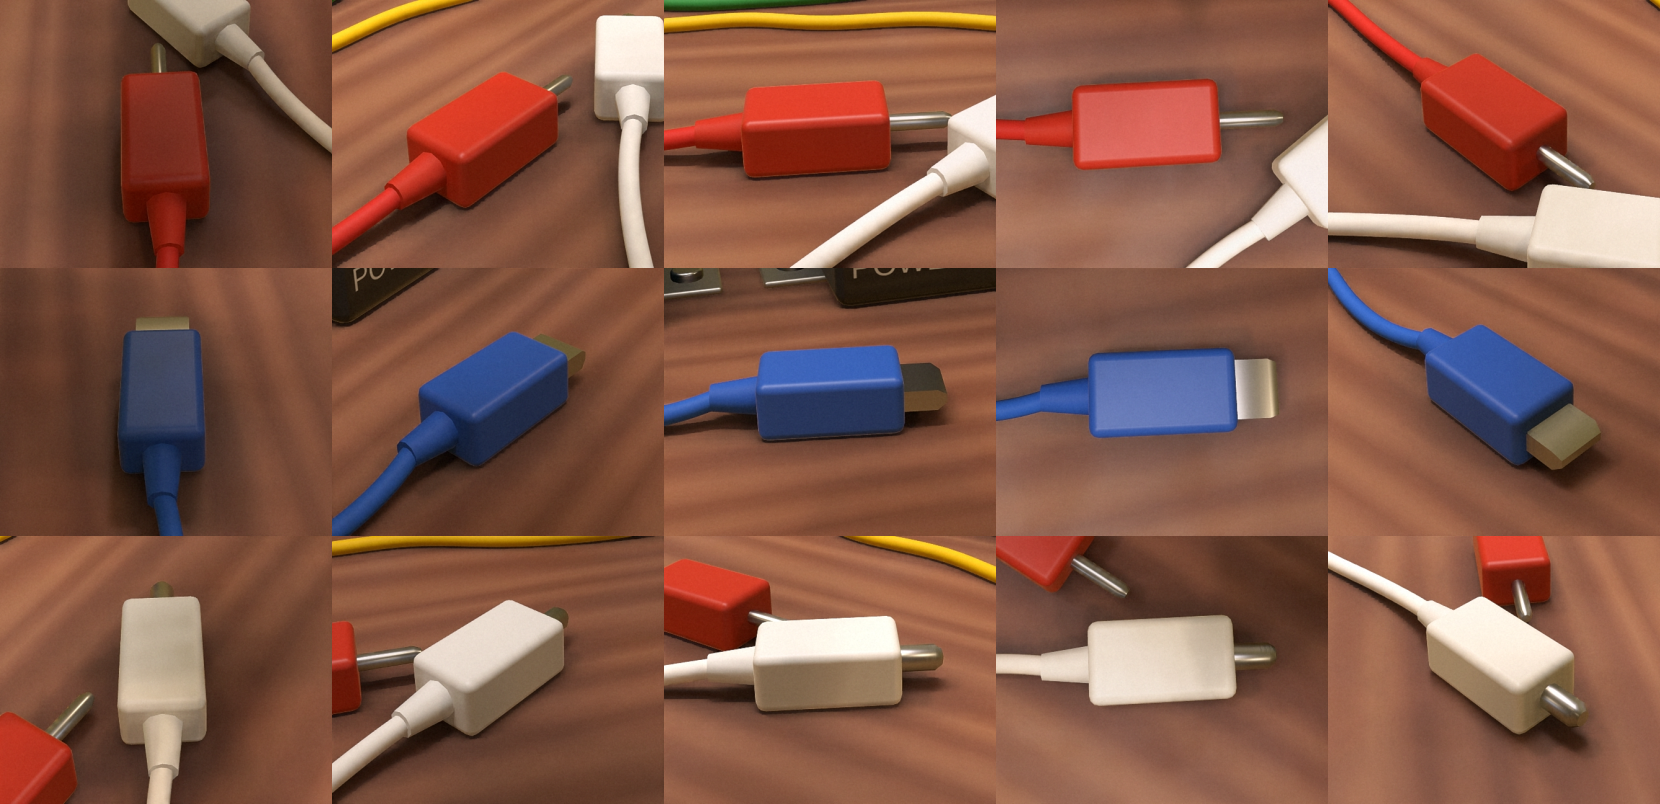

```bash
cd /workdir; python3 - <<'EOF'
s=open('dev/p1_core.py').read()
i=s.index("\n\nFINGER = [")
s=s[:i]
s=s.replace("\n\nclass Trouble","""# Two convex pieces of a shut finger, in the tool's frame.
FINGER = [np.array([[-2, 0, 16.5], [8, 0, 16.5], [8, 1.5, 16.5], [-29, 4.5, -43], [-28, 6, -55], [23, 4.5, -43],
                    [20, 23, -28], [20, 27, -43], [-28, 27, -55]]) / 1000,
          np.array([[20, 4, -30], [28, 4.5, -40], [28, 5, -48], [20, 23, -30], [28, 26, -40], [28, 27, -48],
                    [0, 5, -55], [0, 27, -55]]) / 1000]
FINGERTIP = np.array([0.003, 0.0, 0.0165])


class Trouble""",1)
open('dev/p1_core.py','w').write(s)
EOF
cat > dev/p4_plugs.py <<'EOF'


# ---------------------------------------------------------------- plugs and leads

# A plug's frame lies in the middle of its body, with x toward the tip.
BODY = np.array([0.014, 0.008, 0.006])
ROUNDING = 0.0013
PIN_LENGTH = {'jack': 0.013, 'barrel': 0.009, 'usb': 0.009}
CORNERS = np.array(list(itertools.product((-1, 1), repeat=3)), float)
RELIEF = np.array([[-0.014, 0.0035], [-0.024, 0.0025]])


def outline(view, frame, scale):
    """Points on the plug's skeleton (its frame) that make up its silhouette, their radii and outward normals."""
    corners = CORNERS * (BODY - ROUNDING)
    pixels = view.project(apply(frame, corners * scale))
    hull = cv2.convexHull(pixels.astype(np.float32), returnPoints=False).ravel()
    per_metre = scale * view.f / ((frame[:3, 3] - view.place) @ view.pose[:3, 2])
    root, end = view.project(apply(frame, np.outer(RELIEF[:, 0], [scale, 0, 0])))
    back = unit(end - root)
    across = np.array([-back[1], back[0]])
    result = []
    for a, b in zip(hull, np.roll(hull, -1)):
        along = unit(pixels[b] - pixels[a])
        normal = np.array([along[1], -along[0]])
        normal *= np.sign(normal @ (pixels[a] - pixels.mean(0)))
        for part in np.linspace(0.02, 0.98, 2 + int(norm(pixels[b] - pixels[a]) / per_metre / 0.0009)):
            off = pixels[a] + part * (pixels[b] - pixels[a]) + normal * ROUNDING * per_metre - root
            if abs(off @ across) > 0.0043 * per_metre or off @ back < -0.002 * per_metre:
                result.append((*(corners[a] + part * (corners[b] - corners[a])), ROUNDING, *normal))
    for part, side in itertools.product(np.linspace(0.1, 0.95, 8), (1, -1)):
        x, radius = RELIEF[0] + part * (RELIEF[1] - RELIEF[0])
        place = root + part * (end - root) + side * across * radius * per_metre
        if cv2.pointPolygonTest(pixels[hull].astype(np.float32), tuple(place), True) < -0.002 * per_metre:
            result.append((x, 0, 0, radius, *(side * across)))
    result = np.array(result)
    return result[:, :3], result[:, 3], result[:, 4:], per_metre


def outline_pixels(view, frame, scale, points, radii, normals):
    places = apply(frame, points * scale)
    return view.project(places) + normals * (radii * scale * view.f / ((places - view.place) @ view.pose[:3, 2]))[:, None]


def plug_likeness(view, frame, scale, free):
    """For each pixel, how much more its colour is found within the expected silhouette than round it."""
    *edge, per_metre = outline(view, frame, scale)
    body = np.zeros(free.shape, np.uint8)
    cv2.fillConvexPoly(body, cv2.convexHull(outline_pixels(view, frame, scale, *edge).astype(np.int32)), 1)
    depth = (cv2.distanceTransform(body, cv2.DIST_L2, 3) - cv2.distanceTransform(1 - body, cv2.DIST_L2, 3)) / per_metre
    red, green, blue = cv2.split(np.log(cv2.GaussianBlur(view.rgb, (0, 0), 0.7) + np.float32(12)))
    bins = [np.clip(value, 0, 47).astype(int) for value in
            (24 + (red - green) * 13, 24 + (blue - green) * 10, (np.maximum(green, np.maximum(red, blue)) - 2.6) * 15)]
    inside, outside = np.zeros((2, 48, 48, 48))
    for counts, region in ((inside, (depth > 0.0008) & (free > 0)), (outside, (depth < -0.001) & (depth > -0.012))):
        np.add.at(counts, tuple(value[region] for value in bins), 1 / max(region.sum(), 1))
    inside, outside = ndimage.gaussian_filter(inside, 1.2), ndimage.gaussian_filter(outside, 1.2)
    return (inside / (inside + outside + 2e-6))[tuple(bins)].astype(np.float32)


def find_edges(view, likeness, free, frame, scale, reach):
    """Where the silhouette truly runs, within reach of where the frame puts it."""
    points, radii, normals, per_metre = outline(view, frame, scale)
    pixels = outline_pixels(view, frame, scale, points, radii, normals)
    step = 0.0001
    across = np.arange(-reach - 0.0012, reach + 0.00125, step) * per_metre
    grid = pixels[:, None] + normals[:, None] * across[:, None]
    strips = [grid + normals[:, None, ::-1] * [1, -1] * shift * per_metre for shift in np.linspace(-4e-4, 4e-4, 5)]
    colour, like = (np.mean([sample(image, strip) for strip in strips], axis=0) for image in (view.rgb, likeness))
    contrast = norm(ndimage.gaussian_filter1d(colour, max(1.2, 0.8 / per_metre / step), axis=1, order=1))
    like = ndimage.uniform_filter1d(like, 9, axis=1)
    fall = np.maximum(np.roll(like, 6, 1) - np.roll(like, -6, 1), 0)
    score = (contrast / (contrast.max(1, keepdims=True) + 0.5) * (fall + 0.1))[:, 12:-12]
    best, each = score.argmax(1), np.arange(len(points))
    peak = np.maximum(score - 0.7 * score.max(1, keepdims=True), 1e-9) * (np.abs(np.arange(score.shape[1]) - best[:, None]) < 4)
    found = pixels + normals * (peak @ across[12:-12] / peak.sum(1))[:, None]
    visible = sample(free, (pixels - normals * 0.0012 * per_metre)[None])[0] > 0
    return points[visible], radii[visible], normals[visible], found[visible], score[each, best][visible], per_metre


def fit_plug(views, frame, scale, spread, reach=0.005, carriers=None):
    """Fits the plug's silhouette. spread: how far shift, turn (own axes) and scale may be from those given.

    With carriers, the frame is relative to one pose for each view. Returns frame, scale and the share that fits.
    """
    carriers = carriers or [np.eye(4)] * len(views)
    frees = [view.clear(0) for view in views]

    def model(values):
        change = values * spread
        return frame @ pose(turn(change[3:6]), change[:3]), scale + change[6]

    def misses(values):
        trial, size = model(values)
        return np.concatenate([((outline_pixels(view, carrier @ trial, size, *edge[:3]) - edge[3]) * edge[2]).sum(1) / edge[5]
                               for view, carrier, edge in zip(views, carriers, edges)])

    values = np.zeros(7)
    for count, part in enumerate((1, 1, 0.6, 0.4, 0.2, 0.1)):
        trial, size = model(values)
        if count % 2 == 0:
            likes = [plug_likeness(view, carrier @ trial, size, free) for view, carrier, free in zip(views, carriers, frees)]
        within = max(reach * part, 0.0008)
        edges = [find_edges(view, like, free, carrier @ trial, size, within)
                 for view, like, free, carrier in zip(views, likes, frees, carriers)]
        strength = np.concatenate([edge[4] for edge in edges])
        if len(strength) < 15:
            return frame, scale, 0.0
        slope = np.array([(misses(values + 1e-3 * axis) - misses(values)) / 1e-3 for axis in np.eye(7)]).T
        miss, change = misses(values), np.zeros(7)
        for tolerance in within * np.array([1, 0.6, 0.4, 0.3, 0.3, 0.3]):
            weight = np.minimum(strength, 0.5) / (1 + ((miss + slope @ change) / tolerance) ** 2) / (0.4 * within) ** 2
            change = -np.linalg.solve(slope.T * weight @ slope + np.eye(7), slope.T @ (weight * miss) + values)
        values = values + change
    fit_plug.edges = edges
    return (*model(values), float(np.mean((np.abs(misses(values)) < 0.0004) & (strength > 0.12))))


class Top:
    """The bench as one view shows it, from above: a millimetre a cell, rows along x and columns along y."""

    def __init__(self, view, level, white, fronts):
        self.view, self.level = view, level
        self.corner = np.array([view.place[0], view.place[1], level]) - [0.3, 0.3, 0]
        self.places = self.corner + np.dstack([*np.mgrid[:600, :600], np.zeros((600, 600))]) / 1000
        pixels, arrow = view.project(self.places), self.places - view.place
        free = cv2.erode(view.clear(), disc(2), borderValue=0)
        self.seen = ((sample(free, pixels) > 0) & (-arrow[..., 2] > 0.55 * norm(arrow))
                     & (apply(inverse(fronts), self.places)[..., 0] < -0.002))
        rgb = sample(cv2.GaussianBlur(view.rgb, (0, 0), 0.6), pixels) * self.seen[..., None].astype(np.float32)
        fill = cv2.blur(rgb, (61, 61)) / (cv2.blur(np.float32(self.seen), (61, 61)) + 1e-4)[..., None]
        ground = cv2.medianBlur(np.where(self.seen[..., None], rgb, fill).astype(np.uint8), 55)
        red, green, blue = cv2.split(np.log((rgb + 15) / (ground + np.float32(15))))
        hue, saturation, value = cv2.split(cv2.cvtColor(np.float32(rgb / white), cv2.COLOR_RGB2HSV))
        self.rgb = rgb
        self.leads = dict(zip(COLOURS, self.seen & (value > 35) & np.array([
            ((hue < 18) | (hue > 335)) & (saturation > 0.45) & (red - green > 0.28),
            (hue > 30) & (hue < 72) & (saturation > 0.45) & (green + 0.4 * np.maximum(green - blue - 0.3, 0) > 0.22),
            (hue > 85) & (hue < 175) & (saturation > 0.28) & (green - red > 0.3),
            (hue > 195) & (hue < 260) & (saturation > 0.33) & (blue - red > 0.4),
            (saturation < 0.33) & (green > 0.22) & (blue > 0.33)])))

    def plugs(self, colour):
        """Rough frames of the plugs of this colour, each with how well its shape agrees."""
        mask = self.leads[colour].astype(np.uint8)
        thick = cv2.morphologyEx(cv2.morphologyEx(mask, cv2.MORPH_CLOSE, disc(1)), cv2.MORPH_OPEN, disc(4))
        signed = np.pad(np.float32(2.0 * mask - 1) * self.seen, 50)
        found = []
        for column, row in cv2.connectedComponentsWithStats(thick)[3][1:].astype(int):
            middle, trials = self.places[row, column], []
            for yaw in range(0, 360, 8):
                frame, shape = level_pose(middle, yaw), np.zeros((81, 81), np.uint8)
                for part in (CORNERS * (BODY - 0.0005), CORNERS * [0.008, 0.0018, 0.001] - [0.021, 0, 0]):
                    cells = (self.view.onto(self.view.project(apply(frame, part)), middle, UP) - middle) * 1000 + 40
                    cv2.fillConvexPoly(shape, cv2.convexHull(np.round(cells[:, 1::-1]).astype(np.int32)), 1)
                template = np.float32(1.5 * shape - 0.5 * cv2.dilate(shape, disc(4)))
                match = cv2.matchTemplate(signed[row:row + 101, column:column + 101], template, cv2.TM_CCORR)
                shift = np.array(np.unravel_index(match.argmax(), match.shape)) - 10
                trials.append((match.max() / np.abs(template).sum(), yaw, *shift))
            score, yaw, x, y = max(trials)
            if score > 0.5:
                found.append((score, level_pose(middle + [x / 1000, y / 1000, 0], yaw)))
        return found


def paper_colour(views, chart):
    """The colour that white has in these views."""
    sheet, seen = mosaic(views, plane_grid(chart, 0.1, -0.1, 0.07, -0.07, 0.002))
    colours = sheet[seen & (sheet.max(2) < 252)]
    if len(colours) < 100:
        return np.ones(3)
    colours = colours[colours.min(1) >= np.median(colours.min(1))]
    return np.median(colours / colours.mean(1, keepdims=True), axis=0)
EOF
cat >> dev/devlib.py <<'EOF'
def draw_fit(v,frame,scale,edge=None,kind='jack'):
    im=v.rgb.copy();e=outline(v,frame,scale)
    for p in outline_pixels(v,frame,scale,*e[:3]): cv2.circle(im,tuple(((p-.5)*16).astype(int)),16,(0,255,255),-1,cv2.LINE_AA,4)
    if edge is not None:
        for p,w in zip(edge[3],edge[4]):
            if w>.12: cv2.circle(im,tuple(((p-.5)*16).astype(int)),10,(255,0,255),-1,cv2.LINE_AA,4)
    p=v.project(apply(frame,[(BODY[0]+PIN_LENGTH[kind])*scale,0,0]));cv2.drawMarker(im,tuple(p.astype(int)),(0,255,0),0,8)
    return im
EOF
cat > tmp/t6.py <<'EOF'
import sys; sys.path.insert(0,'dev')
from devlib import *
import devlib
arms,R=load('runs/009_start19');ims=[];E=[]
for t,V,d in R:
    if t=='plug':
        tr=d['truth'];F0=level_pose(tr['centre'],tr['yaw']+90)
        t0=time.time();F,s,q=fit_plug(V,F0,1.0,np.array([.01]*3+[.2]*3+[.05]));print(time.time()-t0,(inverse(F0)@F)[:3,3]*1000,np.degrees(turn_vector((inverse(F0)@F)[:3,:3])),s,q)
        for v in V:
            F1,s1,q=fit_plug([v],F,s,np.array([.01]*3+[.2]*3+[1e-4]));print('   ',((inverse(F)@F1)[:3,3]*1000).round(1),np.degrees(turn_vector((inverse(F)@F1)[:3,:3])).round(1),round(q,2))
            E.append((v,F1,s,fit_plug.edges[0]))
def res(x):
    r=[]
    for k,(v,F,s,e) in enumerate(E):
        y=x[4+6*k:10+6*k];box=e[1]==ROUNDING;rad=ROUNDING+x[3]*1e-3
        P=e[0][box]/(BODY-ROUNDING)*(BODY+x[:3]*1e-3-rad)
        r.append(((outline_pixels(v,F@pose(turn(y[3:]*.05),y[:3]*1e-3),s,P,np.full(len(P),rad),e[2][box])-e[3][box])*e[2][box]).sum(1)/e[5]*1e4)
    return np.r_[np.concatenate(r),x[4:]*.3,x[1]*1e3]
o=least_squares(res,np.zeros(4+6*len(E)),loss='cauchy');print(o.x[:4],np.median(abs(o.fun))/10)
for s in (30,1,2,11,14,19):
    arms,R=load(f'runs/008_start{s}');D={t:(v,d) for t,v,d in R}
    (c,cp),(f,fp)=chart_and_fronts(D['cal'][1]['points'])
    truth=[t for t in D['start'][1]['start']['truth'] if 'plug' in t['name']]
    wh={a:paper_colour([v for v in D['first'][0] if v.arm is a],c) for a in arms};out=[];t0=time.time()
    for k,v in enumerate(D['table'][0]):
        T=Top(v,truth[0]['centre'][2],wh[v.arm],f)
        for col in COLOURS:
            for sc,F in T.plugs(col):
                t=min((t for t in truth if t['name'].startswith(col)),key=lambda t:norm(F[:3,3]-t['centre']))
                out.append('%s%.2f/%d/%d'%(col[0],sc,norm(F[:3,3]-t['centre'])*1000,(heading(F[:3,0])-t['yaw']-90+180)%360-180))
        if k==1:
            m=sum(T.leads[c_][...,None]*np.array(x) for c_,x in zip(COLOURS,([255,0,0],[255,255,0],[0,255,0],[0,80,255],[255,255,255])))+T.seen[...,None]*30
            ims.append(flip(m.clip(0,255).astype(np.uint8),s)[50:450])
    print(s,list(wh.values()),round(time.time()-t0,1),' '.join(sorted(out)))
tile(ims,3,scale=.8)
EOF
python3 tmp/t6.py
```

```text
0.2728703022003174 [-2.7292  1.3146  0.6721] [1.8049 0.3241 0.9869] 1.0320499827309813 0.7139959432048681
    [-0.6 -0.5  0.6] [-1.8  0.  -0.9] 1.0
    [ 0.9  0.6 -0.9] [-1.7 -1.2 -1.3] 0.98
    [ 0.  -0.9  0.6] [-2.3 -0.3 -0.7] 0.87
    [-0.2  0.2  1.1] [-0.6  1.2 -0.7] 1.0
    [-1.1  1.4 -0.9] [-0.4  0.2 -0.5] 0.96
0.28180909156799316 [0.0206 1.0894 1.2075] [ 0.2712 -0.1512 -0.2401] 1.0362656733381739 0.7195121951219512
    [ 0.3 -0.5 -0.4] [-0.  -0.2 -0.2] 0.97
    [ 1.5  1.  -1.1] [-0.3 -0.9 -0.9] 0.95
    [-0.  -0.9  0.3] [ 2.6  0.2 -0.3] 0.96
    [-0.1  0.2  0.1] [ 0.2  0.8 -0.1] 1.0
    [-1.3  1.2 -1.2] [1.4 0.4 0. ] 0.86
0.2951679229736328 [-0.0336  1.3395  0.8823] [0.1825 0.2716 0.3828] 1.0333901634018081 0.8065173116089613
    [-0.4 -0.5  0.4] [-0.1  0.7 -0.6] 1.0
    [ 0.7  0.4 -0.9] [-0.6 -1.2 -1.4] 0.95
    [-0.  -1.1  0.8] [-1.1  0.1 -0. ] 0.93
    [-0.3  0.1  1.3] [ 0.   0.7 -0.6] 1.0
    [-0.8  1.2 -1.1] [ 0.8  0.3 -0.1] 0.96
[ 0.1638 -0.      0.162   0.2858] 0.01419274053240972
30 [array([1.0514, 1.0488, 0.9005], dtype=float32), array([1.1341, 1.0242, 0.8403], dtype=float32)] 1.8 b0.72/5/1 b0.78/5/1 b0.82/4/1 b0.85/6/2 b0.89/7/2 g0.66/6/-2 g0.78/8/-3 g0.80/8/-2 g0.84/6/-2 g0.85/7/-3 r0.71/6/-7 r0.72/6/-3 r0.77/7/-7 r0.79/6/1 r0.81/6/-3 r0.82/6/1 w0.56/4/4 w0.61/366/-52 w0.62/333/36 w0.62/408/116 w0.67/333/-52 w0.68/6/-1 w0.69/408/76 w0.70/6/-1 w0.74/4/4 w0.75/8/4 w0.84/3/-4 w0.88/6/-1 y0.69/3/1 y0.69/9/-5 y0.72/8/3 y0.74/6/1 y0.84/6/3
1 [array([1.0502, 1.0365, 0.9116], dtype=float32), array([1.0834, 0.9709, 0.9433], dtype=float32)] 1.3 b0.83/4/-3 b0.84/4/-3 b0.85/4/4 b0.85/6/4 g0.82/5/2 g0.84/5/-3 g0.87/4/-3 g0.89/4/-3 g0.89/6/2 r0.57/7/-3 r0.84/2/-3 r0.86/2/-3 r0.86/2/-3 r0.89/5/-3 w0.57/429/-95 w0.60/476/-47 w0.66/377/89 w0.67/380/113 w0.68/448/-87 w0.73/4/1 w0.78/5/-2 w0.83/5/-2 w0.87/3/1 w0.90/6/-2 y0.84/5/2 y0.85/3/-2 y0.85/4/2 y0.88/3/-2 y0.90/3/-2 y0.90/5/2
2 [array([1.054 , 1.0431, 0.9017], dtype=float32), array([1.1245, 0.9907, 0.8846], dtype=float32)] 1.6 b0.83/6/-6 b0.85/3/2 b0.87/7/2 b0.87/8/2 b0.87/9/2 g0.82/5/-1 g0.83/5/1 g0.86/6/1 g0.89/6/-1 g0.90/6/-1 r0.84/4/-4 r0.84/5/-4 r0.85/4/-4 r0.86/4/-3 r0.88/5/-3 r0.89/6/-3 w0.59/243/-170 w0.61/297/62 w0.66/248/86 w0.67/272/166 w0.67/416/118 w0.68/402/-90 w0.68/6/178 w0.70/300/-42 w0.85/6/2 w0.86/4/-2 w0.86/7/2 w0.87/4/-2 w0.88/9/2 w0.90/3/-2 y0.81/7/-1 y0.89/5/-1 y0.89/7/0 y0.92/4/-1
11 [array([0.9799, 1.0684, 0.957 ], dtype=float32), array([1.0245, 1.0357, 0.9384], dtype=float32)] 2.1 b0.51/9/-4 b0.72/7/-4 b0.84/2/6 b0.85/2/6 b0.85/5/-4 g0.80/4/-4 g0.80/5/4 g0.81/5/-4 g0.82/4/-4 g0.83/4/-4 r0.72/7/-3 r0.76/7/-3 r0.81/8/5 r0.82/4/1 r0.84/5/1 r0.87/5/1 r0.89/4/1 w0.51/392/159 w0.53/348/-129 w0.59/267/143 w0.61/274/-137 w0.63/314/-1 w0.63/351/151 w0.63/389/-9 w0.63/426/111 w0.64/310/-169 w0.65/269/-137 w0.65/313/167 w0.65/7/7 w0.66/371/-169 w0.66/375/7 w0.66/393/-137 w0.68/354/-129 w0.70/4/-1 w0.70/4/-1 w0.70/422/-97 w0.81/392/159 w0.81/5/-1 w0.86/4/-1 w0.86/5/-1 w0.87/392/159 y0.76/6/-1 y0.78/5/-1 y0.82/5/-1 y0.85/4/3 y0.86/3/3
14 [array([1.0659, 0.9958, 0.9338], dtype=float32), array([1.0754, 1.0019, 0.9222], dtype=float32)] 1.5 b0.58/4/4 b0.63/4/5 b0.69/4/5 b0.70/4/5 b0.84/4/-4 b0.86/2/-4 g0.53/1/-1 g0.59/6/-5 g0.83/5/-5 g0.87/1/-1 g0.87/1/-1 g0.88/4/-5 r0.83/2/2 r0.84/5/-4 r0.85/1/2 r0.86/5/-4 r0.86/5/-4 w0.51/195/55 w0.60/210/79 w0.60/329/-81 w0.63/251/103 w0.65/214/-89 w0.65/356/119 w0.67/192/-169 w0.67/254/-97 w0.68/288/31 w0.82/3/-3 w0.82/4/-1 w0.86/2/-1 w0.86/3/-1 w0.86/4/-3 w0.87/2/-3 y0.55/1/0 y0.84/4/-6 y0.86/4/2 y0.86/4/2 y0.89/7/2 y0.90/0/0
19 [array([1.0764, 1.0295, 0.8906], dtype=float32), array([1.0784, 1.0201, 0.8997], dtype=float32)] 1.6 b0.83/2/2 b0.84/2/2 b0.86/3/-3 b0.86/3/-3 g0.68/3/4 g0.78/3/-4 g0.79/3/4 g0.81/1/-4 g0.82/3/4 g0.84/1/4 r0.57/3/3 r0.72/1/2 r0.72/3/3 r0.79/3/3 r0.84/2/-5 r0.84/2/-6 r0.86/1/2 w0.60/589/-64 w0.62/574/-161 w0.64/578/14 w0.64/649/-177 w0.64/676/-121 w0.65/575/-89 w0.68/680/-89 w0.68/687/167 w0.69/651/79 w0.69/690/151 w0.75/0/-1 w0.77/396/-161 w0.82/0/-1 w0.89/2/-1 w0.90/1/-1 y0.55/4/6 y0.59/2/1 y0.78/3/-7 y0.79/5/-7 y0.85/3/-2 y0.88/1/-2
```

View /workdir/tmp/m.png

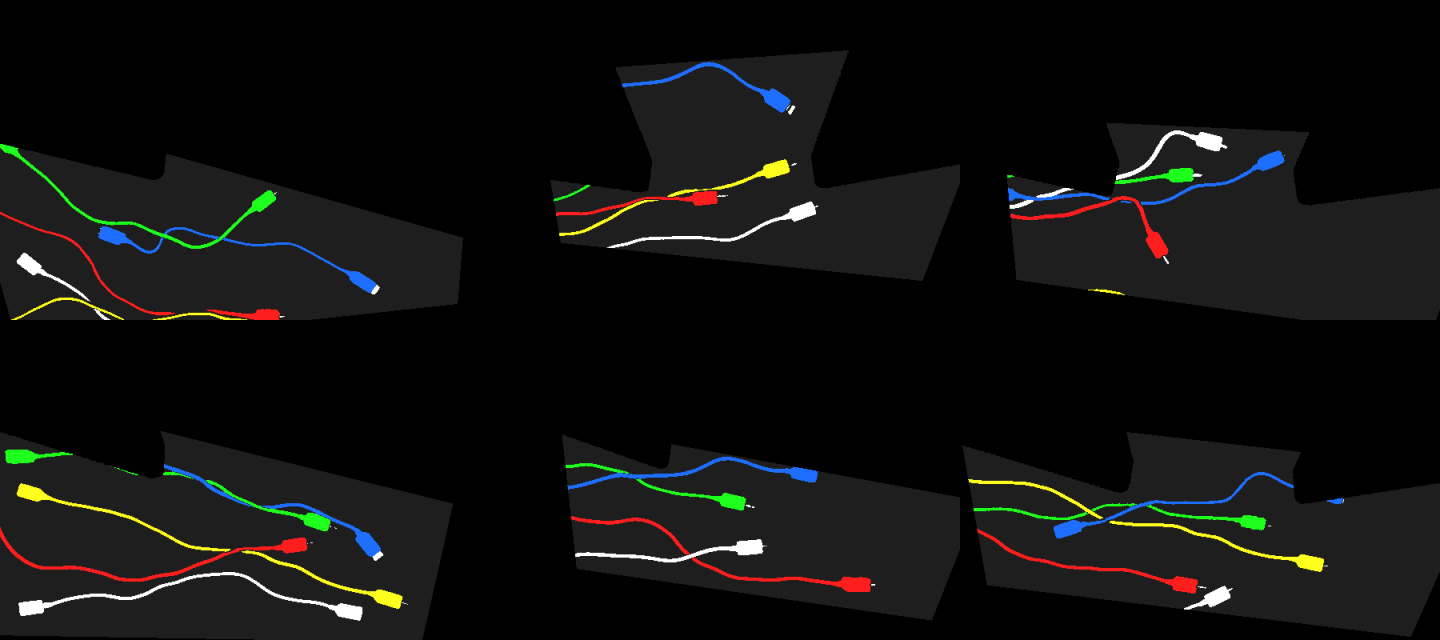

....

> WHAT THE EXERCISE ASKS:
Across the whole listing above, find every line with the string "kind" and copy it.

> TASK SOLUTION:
def draw_fit(v,frame,scale,edge=None,kind='jack'):
    p=v.project(apply(frame,[(BODY[0]+PIN_LENGTH[kind])*scale,0,0]));cv2.drawMarker(im,tuple(p.astype(int)),(0,255,0),0,8)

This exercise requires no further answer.